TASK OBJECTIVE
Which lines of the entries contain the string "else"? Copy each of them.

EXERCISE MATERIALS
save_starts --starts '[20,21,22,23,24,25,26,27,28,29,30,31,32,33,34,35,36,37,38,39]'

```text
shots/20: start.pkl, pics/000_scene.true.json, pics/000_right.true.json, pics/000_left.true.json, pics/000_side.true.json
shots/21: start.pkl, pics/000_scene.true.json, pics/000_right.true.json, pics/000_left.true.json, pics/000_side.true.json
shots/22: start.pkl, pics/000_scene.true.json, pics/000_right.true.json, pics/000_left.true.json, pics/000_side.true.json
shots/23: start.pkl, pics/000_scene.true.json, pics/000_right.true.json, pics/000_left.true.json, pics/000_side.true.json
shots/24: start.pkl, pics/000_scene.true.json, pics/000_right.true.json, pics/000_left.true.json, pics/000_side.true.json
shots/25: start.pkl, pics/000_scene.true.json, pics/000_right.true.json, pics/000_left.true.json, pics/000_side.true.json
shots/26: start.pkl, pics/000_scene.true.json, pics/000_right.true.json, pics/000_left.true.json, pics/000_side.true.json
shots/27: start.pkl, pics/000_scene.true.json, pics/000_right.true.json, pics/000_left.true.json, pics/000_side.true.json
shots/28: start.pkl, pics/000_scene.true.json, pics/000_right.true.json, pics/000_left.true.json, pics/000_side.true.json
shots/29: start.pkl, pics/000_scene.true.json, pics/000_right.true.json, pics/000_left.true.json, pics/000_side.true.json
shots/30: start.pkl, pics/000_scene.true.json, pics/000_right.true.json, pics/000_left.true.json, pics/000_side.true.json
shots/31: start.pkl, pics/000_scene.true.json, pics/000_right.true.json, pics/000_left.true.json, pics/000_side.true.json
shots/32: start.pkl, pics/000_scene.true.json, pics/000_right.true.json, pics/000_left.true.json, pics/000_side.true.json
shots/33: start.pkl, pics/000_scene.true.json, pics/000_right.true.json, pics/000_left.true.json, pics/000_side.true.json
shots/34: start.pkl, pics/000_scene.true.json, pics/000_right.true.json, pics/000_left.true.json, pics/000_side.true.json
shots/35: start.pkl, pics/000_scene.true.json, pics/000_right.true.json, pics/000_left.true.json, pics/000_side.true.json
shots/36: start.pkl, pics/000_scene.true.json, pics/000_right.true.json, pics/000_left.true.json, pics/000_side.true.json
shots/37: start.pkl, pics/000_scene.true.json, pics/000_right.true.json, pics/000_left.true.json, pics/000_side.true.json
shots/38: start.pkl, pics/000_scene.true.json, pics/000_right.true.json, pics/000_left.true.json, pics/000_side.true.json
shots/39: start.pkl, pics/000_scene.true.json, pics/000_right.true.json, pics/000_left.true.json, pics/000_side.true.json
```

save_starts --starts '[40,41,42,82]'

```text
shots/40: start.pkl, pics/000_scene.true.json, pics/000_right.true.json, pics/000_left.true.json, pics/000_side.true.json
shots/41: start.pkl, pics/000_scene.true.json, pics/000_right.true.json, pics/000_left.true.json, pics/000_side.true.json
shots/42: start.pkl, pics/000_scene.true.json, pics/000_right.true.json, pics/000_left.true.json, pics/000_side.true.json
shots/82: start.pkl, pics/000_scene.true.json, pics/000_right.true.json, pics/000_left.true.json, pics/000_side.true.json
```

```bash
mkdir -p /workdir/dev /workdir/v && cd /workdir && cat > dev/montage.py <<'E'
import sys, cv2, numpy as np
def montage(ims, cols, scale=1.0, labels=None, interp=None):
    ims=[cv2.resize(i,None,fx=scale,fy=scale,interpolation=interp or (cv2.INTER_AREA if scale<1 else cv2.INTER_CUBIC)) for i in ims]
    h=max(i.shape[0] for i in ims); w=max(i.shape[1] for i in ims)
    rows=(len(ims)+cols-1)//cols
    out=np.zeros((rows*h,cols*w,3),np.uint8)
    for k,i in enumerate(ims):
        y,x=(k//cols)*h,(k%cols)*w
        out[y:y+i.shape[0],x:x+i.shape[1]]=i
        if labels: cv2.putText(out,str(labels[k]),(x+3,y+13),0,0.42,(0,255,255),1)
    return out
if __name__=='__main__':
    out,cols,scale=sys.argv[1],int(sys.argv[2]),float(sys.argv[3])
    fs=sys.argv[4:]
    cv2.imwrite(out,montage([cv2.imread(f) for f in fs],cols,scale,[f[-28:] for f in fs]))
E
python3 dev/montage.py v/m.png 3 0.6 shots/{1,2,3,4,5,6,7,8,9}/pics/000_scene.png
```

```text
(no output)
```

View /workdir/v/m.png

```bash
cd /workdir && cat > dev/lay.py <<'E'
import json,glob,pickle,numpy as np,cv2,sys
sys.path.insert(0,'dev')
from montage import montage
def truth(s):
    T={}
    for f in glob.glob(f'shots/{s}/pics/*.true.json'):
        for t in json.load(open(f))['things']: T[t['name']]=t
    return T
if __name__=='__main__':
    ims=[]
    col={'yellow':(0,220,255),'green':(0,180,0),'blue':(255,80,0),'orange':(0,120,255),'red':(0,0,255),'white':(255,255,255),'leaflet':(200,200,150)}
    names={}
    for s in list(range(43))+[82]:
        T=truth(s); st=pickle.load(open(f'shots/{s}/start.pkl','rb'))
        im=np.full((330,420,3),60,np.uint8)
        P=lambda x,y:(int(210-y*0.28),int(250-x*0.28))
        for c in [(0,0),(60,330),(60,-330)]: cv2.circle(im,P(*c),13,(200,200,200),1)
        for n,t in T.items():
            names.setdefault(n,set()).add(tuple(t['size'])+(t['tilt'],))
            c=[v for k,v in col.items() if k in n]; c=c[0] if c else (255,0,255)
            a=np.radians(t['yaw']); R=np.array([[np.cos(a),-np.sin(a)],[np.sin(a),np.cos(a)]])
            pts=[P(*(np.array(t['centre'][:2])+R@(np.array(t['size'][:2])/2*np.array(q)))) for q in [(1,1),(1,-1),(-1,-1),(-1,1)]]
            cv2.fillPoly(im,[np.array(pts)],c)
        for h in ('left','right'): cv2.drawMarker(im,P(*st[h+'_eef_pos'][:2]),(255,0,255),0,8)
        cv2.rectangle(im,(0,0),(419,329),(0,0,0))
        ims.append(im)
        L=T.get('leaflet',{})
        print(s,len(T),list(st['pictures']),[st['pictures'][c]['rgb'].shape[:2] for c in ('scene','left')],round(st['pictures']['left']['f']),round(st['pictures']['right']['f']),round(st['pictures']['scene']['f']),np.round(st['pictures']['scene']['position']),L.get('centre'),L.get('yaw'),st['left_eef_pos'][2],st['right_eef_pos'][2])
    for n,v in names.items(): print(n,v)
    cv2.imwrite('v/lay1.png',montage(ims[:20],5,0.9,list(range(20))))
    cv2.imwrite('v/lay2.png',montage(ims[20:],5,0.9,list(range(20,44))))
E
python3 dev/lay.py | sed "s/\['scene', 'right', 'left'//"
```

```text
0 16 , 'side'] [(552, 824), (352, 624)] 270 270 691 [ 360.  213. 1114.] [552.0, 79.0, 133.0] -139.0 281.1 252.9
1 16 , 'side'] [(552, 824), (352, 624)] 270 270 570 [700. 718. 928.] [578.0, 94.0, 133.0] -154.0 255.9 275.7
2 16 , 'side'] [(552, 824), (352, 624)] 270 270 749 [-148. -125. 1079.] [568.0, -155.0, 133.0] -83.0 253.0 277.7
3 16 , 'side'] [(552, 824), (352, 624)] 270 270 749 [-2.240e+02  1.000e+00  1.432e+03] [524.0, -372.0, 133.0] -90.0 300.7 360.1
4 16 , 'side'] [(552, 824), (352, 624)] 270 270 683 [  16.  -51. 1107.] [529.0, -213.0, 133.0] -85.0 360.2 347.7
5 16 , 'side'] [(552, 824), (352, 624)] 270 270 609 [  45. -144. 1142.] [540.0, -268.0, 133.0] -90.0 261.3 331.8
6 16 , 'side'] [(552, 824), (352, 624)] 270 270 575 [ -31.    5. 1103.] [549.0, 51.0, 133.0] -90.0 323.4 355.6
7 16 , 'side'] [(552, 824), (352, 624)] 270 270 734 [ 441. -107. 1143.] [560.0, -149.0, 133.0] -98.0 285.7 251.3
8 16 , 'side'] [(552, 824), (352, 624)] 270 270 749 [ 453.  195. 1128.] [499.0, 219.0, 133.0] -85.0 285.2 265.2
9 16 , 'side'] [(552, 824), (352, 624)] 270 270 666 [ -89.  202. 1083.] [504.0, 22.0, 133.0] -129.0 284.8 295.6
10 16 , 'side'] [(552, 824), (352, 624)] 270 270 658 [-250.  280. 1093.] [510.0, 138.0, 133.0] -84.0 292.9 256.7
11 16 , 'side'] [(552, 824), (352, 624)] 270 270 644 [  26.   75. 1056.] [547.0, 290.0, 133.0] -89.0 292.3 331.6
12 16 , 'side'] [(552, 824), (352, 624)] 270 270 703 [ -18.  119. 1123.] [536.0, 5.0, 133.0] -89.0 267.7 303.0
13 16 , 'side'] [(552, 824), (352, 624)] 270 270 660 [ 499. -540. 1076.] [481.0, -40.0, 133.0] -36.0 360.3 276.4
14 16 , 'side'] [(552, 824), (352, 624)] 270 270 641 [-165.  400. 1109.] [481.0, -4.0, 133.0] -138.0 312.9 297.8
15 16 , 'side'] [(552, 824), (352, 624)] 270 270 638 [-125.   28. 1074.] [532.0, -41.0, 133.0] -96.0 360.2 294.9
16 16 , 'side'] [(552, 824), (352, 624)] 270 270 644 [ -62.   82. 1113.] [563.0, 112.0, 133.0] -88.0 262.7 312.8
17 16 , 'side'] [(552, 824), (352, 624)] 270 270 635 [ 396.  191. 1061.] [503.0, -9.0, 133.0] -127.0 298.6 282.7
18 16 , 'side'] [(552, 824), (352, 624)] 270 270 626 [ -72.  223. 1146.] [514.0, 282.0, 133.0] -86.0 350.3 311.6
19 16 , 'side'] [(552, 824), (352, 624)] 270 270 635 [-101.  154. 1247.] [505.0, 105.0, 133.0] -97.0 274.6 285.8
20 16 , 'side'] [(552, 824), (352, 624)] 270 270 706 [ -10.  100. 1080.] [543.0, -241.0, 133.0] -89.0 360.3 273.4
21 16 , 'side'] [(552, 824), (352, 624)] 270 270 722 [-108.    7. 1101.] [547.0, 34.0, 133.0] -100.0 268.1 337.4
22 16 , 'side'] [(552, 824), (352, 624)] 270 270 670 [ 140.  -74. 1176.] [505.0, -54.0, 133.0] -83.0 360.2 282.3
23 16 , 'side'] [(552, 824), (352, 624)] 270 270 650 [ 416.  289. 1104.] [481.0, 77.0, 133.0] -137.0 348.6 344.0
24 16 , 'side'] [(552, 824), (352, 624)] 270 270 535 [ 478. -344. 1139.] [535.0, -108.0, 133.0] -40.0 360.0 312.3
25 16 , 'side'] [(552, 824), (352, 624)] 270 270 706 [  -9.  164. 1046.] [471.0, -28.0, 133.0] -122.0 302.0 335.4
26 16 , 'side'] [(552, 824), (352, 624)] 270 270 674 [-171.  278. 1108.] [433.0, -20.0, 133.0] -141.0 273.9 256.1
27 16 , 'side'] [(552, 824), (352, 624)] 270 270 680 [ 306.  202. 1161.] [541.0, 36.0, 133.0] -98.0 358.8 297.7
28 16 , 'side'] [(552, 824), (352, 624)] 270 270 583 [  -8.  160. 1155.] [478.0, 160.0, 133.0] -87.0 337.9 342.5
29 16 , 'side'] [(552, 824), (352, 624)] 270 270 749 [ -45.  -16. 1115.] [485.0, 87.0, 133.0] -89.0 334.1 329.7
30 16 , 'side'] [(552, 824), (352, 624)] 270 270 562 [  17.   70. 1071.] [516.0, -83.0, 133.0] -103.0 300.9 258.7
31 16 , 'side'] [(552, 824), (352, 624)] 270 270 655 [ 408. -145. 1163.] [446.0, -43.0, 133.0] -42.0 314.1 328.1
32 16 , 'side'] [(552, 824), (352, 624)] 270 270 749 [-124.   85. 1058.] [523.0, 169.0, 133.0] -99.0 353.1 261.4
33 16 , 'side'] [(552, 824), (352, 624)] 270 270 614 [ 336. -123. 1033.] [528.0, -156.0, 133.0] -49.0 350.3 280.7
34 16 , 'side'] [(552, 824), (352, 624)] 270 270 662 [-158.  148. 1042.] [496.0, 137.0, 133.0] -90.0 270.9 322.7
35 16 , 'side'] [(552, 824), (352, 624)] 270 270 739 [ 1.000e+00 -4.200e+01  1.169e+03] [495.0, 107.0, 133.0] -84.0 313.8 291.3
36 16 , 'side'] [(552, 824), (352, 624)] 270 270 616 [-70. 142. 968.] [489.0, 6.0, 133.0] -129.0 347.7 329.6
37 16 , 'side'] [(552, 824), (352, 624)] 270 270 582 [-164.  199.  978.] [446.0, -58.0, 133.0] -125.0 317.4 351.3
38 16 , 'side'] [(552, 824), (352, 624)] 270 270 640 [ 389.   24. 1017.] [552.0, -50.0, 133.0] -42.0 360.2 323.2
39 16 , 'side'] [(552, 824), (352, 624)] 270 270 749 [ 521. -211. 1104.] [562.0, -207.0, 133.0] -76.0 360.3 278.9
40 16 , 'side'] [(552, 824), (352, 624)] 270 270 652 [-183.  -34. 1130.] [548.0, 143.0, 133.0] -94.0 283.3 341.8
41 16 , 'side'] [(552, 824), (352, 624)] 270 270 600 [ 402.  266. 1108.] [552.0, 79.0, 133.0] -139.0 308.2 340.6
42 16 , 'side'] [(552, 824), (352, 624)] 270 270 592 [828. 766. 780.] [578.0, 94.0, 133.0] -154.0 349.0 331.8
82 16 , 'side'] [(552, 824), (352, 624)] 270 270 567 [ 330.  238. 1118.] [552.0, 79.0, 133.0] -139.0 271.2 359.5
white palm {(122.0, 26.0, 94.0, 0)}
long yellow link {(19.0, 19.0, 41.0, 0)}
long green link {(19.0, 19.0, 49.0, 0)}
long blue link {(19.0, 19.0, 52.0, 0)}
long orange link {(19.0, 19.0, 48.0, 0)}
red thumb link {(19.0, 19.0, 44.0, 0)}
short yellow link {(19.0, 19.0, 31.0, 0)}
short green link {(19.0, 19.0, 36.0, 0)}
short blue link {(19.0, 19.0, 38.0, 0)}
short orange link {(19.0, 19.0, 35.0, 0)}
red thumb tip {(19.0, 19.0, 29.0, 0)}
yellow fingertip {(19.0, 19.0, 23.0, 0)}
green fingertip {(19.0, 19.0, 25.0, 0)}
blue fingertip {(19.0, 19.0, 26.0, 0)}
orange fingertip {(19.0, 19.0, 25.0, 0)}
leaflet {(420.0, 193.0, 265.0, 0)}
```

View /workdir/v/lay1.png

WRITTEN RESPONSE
    ims=[cv2.resize(i,None,fx=scale,fy=scale,interpolation=interp or (cv2.INTER_AREA if scale<1 else cv2.INTER_CUBIC)) for i in ims]
            c=[v for k,v in col.items() if k in n]; c=c[0] if c else (255,0,255)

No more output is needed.